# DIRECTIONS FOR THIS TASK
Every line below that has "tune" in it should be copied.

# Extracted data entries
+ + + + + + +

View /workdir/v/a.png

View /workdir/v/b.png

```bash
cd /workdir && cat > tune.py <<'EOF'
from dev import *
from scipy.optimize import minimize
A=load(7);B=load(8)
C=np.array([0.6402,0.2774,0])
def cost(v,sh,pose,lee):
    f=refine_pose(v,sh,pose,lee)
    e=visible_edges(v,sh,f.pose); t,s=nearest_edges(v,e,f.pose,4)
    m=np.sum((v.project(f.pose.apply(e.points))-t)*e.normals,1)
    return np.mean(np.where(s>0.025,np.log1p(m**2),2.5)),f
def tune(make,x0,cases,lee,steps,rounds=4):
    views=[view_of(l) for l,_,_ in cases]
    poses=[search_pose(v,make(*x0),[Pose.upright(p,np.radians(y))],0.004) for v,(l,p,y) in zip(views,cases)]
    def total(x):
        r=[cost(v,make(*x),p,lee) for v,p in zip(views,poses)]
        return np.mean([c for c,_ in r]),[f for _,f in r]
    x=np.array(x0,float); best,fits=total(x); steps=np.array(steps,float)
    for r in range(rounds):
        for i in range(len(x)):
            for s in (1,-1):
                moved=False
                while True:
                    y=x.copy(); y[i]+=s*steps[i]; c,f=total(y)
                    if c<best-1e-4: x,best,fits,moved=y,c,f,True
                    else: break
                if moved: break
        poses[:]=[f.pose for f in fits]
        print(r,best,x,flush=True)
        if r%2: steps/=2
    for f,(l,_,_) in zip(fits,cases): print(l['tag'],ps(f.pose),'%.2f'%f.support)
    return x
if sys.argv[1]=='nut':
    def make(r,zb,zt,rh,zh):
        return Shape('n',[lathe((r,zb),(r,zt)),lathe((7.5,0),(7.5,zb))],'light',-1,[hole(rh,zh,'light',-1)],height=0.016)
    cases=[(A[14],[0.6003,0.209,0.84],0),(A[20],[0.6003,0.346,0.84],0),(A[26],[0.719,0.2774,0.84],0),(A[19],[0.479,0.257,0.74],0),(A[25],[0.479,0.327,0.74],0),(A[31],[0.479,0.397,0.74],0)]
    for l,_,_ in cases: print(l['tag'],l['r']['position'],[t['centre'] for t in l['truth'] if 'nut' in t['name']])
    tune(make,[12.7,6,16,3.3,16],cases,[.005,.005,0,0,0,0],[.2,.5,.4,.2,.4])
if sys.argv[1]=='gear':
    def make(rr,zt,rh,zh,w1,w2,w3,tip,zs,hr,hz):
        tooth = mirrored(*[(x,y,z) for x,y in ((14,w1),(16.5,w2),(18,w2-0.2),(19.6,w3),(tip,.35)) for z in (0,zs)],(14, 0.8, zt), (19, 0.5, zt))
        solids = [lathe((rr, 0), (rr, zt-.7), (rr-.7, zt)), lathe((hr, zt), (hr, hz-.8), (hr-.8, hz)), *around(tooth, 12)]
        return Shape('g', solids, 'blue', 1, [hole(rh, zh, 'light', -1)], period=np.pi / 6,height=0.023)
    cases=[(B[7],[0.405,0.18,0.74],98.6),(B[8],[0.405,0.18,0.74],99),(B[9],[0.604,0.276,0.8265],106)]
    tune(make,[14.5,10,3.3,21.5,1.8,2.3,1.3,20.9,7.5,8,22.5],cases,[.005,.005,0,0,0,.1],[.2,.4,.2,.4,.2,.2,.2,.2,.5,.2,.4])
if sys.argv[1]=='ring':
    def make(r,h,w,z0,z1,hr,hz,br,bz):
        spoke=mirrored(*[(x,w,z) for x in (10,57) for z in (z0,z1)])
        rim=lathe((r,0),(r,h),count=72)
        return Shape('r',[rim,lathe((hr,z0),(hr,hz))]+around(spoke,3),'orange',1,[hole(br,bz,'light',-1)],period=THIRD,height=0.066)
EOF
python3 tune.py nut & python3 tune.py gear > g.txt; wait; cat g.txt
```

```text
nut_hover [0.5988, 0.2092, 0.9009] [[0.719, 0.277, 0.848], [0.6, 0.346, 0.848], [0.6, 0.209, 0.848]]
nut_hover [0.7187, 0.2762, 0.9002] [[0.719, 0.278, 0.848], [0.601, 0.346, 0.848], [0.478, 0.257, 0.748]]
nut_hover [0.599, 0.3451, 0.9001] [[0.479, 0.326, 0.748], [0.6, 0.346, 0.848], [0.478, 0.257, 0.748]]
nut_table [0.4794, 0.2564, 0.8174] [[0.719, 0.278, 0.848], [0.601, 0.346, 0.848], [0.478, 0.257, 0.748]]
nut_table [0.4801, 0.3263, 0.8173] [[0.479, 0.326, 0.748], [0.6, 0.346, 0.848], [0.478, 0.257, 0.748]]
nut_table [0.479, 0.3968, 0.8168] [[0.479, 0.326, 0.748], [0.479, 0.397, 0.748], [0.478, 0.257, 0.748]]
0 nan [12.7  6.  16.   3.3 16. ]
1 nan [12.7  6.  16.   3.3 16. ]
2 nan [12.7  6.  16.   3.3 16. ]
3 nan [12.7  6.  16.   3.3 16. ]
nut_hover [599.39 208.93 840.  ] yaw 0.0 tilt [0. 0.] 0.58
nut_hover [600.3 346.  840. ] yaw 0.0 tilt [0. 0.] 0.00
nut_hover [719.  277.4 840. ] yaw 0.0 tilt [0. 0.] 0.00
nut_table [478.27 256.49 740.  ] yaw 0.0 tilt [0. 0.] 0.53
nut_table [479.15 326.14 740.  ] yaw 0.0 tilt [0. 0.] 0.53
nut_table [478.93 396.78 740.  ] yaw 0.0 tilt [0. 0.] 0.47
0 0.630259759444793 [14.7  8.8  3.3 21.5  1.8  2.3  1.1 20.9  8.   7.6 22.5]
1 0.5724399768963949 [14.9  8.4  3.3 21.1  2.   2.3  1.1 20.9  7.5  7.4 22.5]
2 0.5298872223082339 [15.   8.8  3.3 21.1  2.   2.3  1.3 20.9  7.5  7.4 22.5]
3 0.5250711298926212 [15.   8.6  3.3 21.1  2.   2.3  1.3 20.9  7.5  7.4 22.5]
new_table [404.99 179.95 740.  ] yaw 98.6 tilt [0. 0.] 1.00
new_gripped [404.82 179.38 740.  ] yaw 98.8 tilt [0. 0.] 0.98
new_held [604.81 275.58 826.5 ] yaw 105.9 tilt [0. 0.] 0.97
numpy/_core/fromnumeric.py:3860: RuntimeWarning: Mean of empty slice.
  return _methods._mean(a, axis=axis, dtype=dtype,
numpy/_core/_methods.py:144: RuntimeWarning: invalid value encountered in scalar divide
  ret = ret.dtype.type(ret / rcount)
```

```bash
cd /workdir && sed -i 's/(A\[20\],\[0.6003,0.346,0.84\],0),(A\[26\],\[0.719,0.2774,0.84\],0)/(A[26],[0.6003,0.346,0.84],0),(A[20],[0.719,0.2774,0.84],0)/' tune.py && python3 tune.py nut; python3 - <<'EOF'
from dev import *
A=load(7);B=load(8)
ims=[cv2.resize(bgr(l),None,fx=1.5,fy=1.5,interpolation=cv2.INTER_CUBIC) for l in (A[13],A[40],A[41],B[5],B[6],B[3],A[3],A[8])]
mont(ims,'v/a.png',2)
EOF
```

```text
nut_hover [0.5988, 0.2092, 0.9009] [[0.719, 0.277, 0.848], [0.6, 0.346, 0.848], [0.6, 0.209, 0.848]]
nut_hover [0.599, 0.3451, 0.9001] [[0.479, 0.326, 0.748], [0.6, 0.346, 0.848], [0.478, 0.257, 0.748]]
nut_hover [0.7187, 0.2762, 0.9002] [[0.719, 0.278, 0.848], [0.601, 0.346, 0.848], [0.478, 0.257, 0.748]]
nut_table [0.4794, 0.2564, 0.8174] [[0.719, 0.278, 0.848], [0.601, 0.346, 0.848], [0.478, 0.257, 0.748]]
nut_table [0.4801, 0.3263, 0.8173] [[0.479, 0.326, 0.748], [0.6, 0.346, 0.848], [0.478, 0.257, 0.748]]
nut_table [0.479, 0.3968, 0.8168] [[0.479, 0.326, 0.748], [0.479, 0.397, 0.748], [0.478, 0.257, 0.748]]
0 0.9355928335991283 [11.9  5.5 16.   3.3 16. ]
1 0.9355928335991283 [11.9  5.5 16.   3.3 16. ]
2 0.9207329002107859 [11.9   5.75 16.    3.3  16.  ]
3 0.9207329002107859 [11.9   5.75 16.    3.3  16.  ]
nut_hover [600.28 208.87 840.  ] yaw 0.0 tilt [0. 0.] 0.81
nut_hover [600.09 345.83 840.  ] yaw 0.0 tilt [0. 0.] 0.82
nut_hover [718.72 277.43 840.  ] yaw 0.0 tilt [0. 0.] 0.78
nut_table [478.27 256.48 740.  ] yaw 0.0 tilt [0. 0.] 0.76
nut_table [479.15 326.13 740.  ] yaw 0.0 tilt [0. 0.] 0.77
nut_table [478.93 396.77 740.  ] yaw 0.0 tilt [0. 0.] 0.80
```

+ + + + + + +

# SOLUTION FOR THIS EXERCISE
cd /workdir && cat > tune.py <<'EOF'
def tune(make,x0,cases,lee,steps,rounds=4):
    tune(make,[12.7,6,16,3.3,16],cases,[.005,.005,0,0,0,0],[.2,.5,.4,.2,.4])
    tune(make,[14.5,10,3.3,21.5,1.8,2.3,1.3,20.9,7.5,8,22.5],cases,[.005,.005,0,0,0,.1],[.2,.4,.2,.4,.2,.2,.2,.2,.5,.2,.4])
python3 tune.py nut & python3 tune.py gear > g.txt; wait; cat g.txt
cd /workdir && sed -i 's/(A\[20\],\[0.6003,0.346,0.84\],0),(A\[26\],\[0.719,0.2774,0.84\],0)/(A[26],[0.6003,0.346,0.84],0),(A[20],[0.719,0.2774,0.84],0)/' tune.py && python3 tune.py nut; python3 - <<'EOF'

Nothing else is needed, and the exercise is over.